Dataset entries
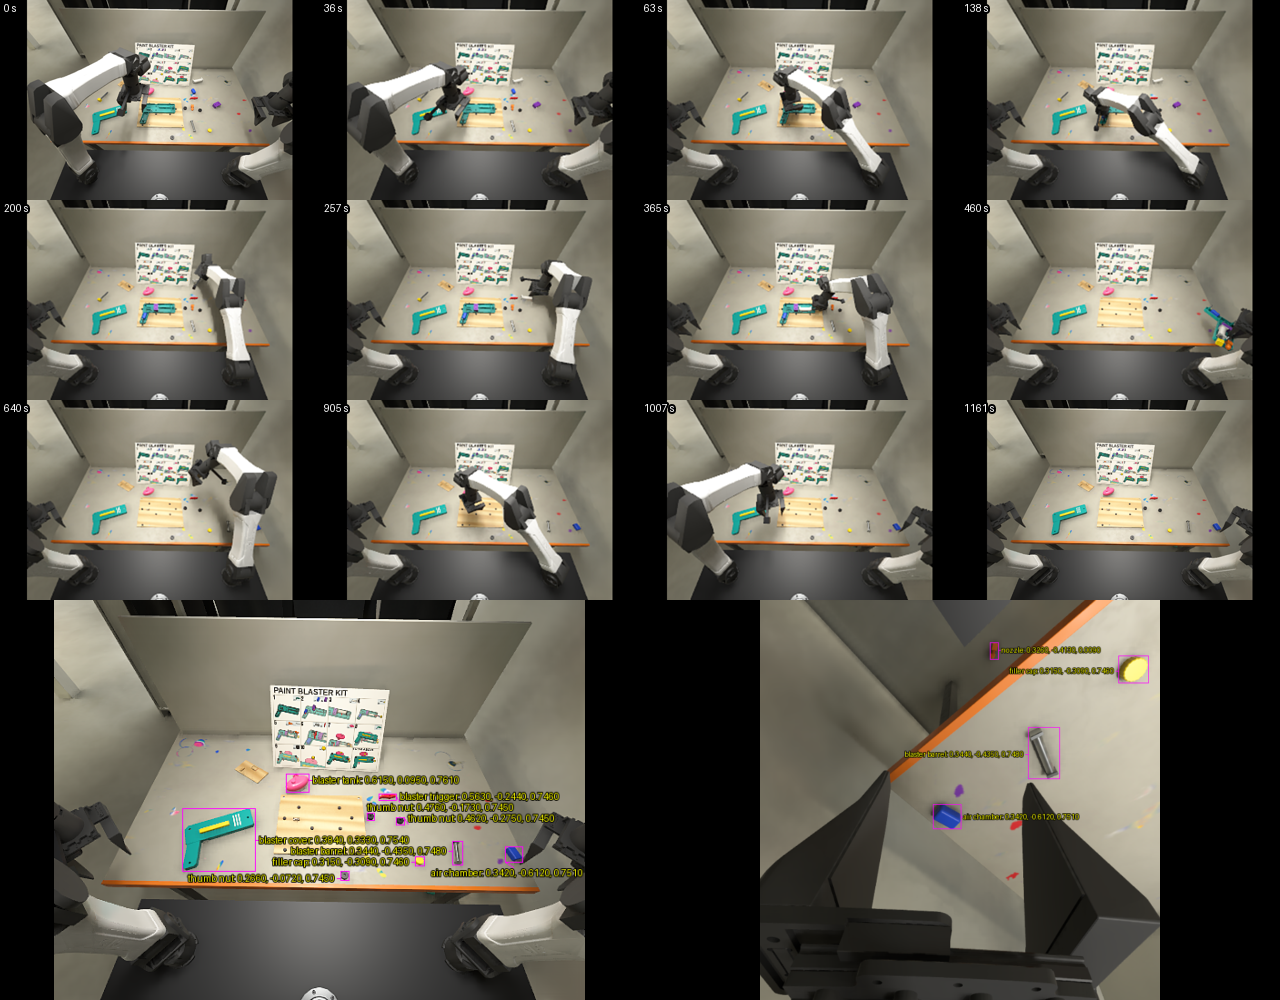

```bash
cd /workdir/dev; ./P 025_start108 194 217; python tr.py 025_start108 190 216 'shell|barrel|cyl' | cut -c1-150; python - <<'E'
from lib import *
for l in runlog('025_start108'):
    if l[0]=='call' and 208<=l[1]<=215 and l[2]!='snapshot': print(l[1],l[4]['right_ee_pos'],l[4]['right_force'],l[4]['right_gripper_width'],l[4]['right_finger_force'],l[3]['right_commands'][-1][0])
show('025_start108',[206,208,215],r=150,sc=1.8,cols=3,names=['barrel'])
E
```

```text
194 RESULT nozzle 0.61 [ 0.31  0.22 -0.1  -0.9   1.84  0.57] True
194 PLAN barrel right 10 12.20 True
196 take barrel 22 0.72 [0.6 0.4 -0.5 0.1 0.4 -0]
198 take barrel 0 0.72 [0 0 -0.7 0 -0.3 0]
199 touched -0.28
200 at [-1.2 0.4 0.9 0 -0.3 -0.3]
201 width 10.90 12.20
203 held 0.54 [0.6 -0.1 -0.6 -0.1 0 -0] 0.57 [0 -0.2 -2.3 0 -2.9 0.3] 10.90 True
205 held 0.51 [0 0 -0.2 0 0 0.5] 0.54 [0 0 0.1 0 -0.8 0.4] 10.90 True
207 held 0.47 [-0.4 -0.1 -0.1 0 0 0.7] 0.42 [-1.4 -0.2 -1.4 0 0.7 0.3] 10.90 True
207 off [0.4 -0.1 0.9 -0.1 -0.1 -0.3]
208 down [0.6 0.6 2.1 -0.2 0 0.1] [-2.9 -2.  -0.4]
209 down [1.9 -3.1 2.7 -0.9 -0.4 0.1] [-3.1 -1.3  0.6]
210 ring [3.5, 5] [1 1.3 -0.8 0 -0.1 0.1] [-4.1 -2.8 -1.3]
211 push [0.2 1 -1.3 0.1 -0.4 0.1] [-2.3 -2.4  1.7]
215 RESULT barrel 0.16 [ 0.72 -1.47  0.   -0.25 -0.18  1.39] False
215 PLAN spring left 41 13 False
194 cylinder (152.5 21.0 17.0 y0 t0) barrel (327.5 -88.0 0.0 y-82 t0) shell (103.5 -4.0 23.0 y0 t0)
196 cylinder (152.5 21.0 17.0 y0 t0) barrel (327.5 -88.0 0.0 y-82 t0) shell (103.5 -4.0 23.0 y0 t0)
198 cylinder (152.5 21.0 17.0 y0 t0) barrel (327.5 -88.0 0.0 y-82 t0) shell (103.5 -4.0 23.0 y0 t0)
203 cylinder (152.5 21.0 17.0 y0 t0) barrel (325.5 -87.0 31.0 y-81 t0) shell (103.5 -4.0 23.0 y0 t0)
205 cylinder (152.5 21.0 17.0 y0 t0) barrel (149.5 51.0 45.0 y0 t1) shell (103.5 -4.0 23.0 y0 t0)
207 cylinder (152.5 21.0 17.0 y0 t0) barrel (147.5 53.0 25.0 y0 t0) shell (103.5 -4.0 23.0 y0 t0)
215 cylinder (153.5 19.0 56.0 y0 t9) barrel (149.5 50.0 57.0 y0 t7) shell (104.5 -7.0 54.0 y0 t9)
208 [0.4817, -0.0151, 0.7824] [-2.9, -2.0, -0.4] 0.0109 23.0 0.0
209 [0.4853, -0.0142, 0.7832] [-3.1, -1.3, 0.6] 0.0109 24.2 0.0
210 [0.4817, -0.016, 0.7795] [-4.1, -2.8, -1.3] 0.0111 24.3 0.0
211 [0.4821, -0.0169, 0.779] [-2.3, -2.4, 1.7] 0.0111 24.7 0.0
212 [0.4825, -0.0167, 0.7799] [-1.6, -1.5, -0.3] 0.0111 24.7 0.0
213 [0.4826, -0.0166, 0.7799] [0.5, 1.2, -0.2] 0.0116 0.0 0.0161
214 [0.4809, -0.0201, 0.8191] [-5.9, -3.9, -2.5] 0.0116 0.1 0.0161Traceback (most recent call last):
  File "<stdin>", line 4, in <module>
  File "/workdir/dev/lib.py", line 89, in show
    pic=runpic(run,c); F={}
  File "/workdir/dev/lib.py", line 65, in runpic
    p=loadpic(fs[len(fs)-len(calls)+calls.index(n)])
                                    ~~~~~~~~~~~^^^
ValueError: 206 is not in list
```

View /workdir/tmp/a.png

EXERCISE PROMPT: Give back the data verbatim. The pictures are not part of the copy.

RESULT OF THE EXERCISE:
```bash
cd /workdir/dev; ./P 025_start108 194 217; python tr.py 025_start108 190 216 'shell|barrel|cyl' | cut -c1-150; python - <<'E'
from lib import *
for l in runlog('025_start108'):
    if l[0]=='call' and 208<=l[1]<=215 and l[2]!='snapshot': print(l[1],l[4]['right_ee_pos'],l[4]['right_force'],l[4]['right_gripper_width'],l[4]['right_finger_force'],l[3]['right_commands'][-1][0])
show('025_start108',[206,208,215],r=150,sc=1.8,cols=3,names=['barrel'])
E
```

```text
194 RESULT nozzle 0.61 [ 0.31  0.22 -0.1  -0.9   1.84  0.57] True
194 PLAN barrel right 10 12.20 True
196 take barrel 22 0.72 [0.6 0.4 -0.5 0.1 0.4 -0]
198 take barrel 0 0.72 [0 0 -0.7 0 -0.3 0]
199 touched -0.28
200 at [-1.2 0.4 0.9 0 -0.3 -0.3]
201 width 10.90 12.20
203 held 0.54 [0.6 -0.1 -0.6 -0.1 0 -0] 0.57 [0 -0.2 -2.3 0 -2.9 0.3] 10.90 True
205 held 0.51 [0 0 -0.2 0 0 0.5] 0.54 [0 0 0.1 0 -0.8 0.4] 10.90 True
207 held 0.47 [-0.4 -0.1 -0.1 0 0 0.7] 0.42 [-1.4 -0.2 -1.4 0 0.7 0.3] 10.90 True
207 off [0.4 -0.1 0.9 -0.1 -0.1 -0.3]
208 down [0.6 0.6 2.1 -0.2 0 0.1] [-2.9 -2.  -0.4]
209 down [1.9 -3.1 2.7 -0.9 -0.4 0.1] [-3.1 -1.3  0.6]
210 ring [3.5, 5] [1 1.3 -0.8 0 -0.1 0.1] [-4.1 -2.8 -1.3]
211 push [0.2 1 -1.3 0.1 -0.4 0.1] [-2.3 -2.4  1.7]
215 RESULT barrel 0.16 [ 0.72 -1.47  0.   -0.25 -0.18  1.39] False
215 PLAN spring left 41 13 False
194 cylinder (152.5 21.0 17.0 y0 t0) barrel (327.5 -88.0 0.0 y-82 t0) shell (103.5 -4.0 23.0 y0 t0)
196 cylinder (152.5 21.0 17.0 y0 t0) barrel (327.5 -88.0 0.0 y-82 t0) shell (103.5 -4.0 23.0 y0 t0)
198 cylinder (152.5 21.0 17.0 y0 t0) barrel (327.5 -88.0 0.0 y-82 t0) shell (103.5 -4.0 23.0 y0 t0)
203 cylinder (152.5 21.0 17.0 y0 t0) barrel (325.5 -87.0 31.0 y-81 t0) shell (103.5 -4.0 23.0 y0 t0)
205 cylinder (152.5 21.0 17.0 y0 t0) barrel (149.5 51.0 45.0 y0 t1) shell (103.5 -4.0 23.0 y0 t0)
207 cylinder (152.5 21.0 17.0 y0 t0) barrel (147.5 53.0 25.0 y0 t0) shell (103.5 -4.0 23.0 y0 t0)
215 cylinder (153.5 19.0 56.0 y0 t9) barrel (149.5 50.0 57.0 y0 t7) shell (104.5 -7.0 54.0 y0 t9)
208 [0.4817, -0.0151, 0.7824] [-2.9, -2.0, -0.4] 0.0109 23.0 0.0
209 [0.4853, -0.0142, 0.7832] [-3.1, -1.3, 0.6] 0.0109 24.2 0.0
210 [0.4817, -0.016, 0.7795] [-4.1, -2.8, -1.3] 0.0111 24.3 0.0
211 [0.4821, -0.0169, 0.779] [-2.3, -2.4, 1.7] 0.0111 24.7 0.0
212 [0.4825, -0.0167, 0.7799] [-1.6, -1.5, -0.3] 0.0111 24.7 0.0
213 [0.4826, -0.0166, 0.7799] [0.5, 1.2, -0.2] 0.0116 0.0 0.0161
214 [0.4809, -0.0201, 0.8191] [-5.9, -3.9, -2.5] 0.0116 0.1 0.0161Traceback (most recent call last):
  File "<stdin>", line 4, in <module>
  File "/workdir/dev/lib.py", line 89, in show
    pic=runpic(run,c); F={}
  File "/workdir/dev/lib.py", line 65, in runpic
    p=loadpic(fs[len(fs)-len(calls)+calls.index(n)])
                                    ~~~~~~~~~~~^^^
ValueError: 206 is not in list
```

View /workdir/tmp/a.png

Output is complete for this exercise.